Suit une liste de définitions de Dieu avec en vrac parmi des dizaines d’autres, celle de Bossuet : « Dieu se rit des hommes qui déplorent les effets dont ils chérissent les causes. » Et aussi d’Epicure (non de Dieu mais des Dieux) : «Incorruptibles : ils ne craignent ni le temps, ni les blessures, ni les maladies, ni la mort. Ils n’ont aucune raison d’être malheureux. » celle du Coran, de Voltaire, Nietszche avec son fameux « Dieu est mort » dans Le Gai Savoir, ou la non moins fameuse signée Dostoïevski :« Si Dieu n’existe pas, tout est permis » dans Les Frères Karamazov. Et il avait ajouté « Ce n’est pas Dieu que je n’accepte pas, je n’accepte pas le monde qu’il a créé ». Mais aussi la définition de Jacques Lacan : « Dieu n’est rien d’autre que ce qui fait qu’à partir du langage, il ne saurait s’établir de rapport entre sexués. » Ou encore celles d’Arthur Rimbaud, Charles, Baudelaire, Mallarmé, Serge Gainsbourg… Et à la fin, Orphée seul dans un bois, voit onze cent onze oiseaux, un chiffre magique selon l’auteur. Comme «la limnote, la fuge, l’hypille, le ventisque, le lure, le figile, le lepandre, le ramble, l’entrève… »

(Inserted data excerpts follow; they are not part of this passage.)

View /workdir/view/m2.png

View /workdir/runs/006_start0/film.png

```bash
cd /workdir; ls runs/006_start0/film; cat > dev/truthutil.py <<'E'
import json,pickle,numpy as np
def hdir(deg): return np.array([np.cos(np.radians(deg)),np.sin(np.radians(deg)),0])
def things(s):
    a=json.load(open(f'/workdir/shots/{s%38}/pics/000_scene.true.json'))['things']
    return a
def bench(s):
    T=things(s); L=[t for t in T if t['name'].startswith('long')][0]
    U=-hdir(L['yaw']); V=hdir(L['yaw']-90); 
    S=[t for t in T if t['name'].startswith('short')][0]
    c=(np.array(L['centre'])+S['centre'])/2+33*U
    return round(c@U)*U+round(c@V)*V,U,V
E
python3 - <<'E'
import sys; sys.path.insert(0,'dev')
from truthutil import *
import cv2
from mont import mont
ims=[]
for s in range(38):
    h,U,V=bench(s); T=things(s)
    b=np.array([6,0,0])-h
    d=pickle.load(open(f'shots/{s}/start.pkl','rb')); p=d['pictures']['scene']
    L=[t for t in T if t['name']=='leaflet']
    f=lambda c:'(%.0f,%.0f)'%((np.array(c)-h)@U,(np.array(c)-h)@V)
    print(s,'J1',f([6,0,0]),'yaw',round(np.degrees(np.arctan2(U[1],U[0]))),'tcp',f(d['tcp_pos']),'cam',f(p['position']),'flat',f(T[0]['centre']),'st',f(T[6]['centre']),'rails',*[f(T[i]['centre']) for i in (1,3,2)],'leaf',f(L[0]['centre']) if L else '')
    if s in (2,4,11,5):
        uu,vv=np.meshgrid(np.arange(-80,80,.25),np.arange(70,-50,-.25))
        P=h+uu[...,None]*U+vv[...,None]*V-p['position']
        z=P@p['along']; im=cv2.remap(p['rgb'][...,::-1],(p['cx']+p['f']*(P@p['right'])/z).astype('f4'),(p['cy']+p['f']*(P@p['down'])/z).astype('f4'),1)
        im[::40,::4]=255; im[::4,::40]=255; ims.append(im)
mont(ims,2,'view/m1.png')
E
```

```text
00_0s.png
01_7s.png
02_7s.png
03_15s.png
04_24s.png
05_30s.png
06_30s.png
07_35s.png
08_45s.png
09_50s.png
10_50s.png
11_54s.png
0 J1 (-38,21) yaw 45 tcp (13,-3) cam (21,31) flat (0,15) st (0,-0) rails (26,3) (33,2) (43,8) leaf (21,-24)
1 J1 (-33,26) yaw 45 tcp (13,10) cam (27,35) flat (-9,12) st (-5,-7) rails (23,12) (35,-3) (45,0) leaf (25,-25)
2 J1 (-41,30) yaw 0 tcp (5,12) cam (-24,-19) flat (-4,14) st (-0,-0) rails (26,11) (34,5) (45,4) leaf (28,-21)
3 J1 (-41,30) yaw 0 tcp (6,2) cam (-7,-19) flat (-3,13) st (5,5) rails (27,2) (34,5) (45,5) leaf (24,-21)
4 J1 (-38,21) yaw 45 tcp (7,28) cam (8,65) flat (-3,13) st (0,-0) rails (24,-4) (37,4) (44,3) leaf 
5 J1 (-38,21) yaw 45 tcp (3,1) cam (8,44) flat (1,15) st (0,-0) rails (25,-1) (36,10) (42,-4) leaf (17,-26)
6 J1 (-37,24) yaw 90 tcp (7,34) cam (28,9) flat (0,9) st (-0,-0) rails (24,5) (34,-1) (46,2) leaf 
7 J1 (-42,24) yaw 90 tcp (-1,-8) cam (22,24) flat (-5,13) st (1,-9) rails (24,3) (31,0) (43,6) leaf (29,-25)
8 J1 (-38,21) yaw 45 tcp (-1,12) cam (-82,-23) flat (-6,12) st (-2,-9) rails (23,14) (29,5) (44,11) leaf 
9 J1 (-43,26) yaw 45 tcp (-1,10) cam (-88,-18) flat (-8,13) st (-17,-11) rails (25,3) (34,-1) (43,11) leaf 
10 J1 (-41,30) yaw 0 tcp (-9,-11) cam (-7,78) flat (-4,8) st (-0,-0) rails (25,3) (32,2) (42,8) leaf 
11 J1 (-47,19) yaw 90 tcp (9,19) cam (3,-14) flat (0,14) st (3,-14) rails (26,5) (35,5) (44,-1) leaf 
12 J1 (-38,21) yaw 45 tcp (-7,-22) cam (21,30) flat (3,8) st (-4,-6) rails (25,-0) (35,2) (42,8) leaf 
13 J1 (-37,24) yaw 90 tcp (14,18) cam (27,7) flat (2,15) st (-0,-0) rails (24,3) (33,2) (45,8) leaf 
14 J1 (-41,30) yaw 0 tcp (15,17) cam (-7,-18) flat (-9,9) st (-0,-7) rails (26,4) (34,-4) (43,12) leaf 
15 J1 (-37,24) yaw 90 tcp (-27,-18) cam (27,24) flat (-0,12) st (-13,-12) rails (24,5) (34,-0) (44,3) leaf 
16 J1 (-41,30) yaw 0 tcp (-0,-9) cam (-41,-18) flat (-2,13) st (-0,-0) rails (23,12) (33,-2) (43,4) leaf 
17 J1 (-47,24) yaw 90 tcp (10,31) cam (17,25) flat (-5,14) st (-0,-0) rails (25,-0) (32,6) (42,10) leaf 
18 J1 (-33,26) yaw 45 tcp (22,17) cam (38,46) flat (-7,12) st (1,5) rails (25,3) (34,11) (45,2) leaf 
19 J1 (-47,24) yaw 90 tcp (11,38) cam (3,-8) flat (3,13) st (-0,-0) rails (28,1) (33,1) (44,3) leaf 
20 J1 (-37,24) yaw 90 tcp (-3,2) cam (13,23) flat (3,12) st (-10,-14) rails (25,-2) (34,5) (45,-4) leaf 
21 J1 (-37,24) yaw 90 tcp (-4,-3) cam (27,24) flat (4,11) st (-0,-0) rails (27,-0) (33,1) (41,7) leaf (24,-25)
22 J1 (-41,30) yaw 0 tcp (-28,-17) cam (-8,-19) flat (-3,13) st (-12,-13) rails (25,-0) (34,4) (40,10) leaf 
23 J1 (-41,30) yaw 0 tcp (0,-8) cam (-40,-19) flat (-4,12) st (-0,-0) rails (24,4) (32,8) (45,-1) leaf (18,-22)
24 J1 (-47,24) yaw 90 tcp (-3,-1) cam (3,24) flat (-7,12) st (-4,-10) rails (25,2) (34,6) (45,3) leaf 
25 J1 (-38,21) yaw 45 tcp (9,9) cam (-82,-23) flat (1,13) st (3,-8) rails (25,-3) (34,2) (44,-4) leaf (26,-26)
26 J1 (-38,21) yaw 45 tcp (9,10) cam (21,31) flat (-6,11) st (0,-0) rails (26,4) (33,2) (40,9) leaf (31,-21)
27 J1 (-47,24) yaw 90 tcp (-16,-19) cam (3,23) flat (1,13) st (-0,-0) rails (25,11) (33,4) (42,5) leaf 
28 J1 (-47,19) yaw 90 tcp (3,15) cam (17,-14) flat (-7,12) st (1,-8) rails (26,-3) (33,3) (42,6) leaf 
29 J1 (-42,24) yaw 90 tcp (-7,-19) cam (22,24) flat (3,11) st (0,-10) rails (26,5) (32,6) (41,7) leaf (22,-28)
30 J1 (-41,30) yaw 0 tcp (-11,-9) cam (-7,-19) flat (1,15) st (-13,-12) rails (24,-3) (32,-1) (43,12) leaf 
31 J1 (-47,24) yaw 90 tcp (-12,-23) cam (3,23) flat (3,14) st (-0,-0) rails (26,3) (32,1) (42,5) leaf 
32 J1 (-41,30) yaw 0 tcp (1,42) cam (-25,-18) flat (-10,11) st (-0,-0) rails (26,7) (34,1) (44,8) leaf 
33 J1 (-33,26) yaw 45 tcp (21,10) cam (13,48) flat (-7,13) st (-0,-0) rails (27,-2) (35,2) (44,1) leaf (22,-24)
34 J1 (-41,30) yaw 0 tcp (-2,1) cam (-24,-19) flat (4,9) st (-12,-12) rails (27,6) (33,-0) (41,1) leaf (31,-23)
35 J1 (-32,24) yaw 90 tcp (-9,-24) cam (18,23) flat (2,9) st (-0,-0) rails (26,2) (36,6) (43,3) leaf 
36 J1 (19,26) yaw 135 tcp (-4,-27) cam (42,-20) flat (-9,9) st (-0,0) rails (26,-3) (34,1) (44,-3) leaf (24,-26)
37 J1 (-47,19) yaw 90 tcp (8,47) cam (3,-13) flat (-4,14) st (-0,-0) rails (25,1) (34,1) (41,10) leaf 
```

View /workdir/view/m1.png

Le spectacle, bien rodé, ne souffre d’aucune défaillance : rythme, son, lumière : tout ici participe de l’excellence et les images souvent encore une fois, de toute beauté, comme entre autres cette rampe de feu qui clôt le spectacle. Savoureuse mais sans doute la dernière que nous verrons, si les choses gazières ne s’arrangent pas… Alors autant en profiter. Le texte n’est pas une œuvre majeure de l’œuvre du meilleur poète et dramaturge que nous ayons en France mais Jean Bellorini a su en tirer les plus belles pépites. Et si vous ne le connaissez pas, ou pas bien, cela vaut le coup d’aller voir cette œuvre hors-normes. Un rendez-vous avec la beauté, les merveilles du langage novarinien et la musique de Monteverdi vous attend aux Gémeaux, si vous habitez Sceaux ou les environs. Ou si vous ne craignez pas les retours pas si fréquents en RER jusqu’à Paris (le spectacle finit à 22 h 45 et il y a dix minutes de marche depuis le théâtre).
Philippe du Vignal
Jusqu’au 20 mars, Les Gémeaux, Sceaux (Hauts-de-Seine) et du 24 au 26 mars, Le Quai, Angers (Maine-et-Loire).
Du 31 mars au 3 avril, Théâtre de la Criée, Marseille ( Bouches-du-Rhône).
Les 20 et 21 avril, Opéra de Massy ( Hauts-de Seine).
Les 10 et 11 mai, Scène Nationale de Bayonne ( Pyrénées-Atlantiques).
Le 15 juillet, festival de Châteauvallon (Var).